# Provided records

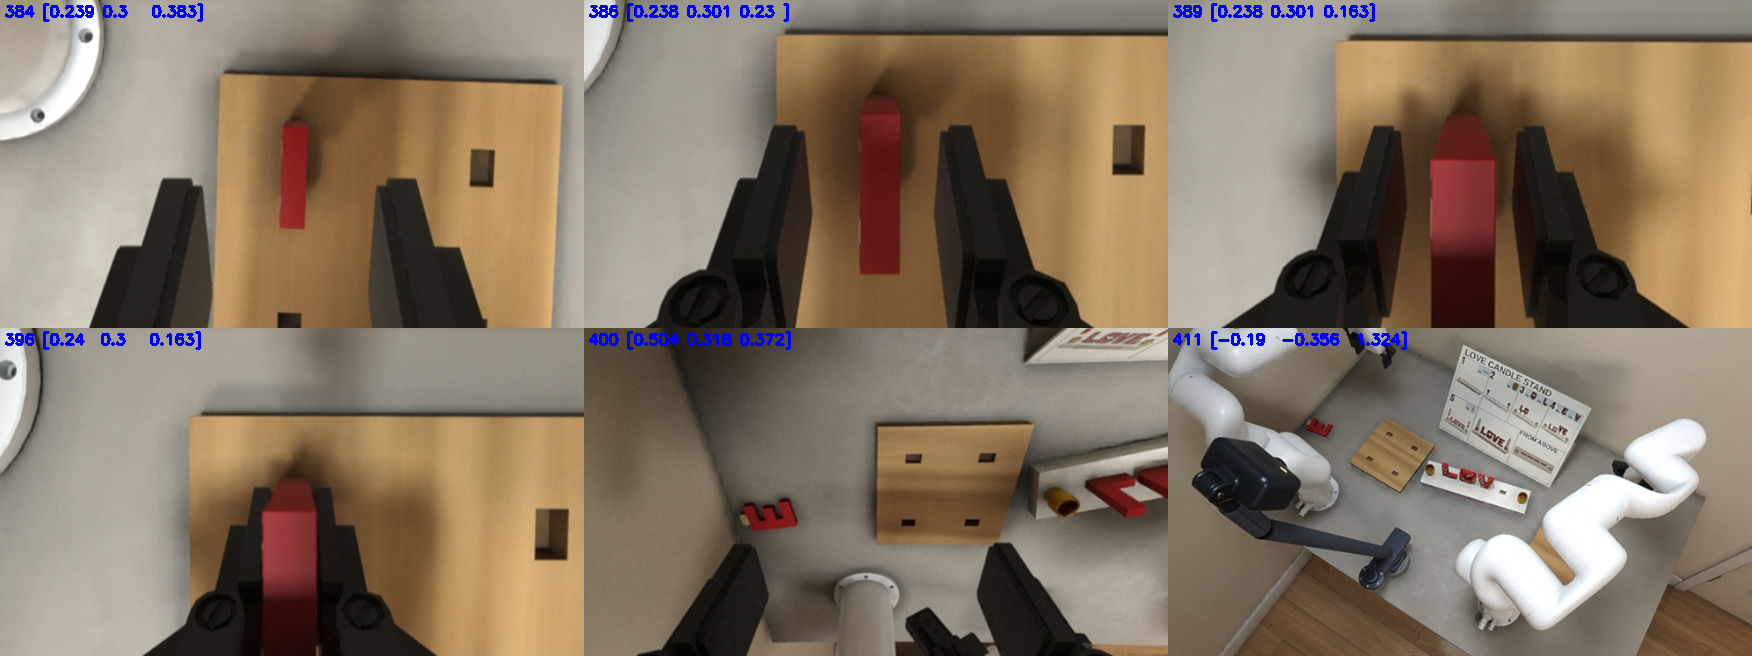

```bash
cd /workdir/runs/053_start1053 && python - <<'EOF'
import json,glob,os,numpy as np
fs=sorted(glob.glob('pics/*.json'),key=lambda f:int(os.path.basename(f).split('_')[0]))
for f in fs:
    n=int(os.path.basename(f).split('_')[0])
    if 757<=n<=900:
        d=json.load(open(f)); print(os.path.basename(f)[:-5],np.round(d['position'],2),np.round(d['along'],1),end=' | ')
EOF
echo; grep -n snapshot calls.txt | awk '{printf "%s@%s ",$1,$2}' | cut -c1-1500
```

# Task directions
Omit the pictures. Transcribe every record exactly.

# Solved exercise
```bash
cd /workdir/runs/053_start1053 && python - <<'EOF'
import json,glob,os,numpy as np
fs=sorted(glob.glob('pics/*.json'),key=lambda f:int(os.path.basename(f).split('_')[0]))
for f in fs:
    n=int(os.path.basename(f).split('_')[0])
    if 757<=n<=900:
        d=json.load(open(f)); print(os.path.basename(f)[:-5],np.round(d['position'],2),np.round(d['along'],1),end=' | ')
EOF
echo; grep -n snapshot calls.txt | awk '{printf "%s@%s ",$1,$2}' | cut -c1-1500
```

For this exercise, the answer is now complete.